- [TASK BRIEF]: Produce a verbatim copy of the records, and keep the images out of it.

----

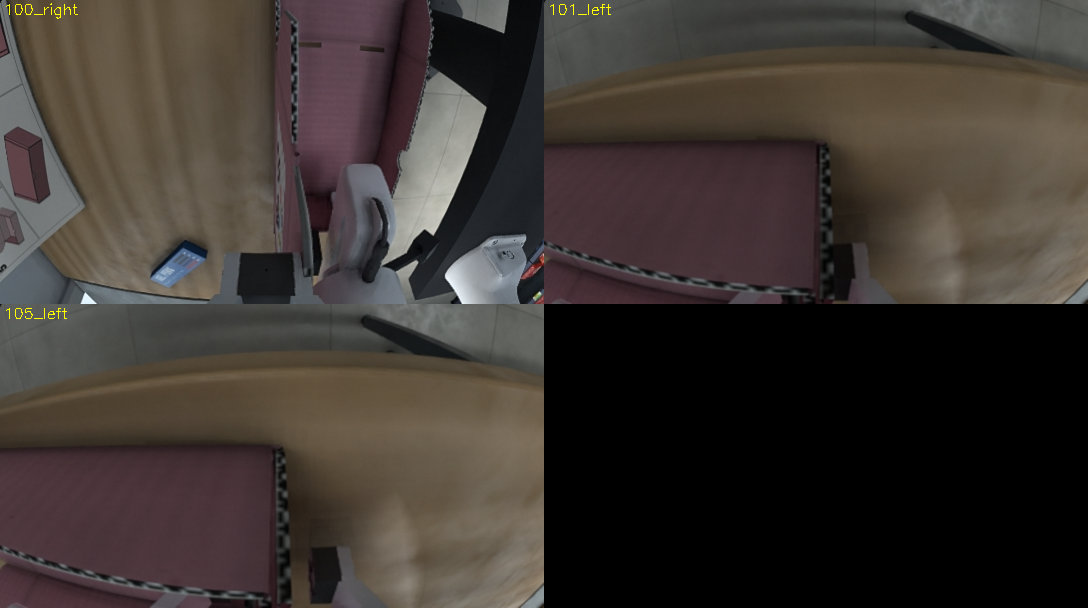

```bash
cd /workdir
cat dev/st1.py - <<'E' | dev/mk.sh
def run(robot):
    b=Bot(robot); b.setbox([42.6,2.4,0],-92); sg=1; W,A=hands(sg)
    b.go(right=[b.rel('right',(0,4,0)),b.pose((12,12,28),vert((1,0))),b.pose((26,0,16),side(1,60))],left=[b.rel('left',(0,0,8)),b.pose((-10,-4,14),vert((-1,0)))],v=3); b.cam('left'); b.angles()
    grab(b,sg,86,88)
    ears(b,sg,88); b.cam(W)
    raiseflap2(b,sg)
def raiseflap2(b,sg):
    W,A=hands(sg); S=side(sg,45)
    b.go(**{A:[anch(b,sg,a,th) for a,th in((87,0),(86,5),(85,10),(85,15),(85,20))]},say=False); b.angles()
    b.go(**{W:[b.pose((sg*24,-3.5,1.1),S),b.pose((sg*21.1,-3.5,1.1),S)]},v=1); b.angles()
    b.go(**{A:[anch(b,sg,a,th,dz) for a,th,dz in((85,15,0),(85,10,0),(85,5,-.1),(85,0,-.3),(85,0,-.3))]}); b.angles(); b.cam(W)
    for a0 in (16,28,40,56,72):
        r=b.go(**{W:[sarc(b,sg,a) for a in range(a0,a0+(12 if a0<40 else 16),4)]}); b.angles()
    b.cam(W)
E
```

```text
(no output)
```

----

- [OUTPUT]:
```bash
cd /workdir
cat dev/st1.py - <<'E' | dev/mk.sh
def run(robot):
    b=Bot(robot); b.setbox([42.6,2.4,0],-92); sg=1; W,A=hands(sg)
    b.go(right=[b.rel('right',(0,4,0)),b.pose((12,12,28),vert((1,0))),b.pose((26,0,16),side(1,60))],left=[b.rel('left',(0,0,8)),b.pose((-10,-4,14),vert((-1,0)))],v=3); b.cam('left'); b.angles()
    grab(b,sg,86,88)
    ears(b,sg,88); b.cam(W)
    raiseflap2(b,sg)
def raiseflap2(b,sg):
    W,A=hands(sg); S=side(sg,45)
    b.go(**{A:[anch(b,sg,a,th) for a,th in((87,0),(86,5),(85,10),(85,15),(85,20))]},say=False); b.angles()
    b.go(**{W:[b.pose((sg*24,-3.5,1.1),S),b.pose((sg*21.1,-3.5,1.1),S)]},v=1); b.angles()
    b.go(**{A:[anch(b,sg,a,th,dz) for a,th,dz in((85,15,0),(85,10,0),(85,5,-.1),(85,0,-.3),(85,0,-.3))]}); b.angles(); b.cam(W)
    for a0 in (16,28,40,56,72):
        r=b.go(**{W:[sarc(b,sg,a) for a in range(a0,a0+(12 if a0<40 else 16),4)]}); b.angles()
    b.cam(W)
E
```

```text
(no output)
```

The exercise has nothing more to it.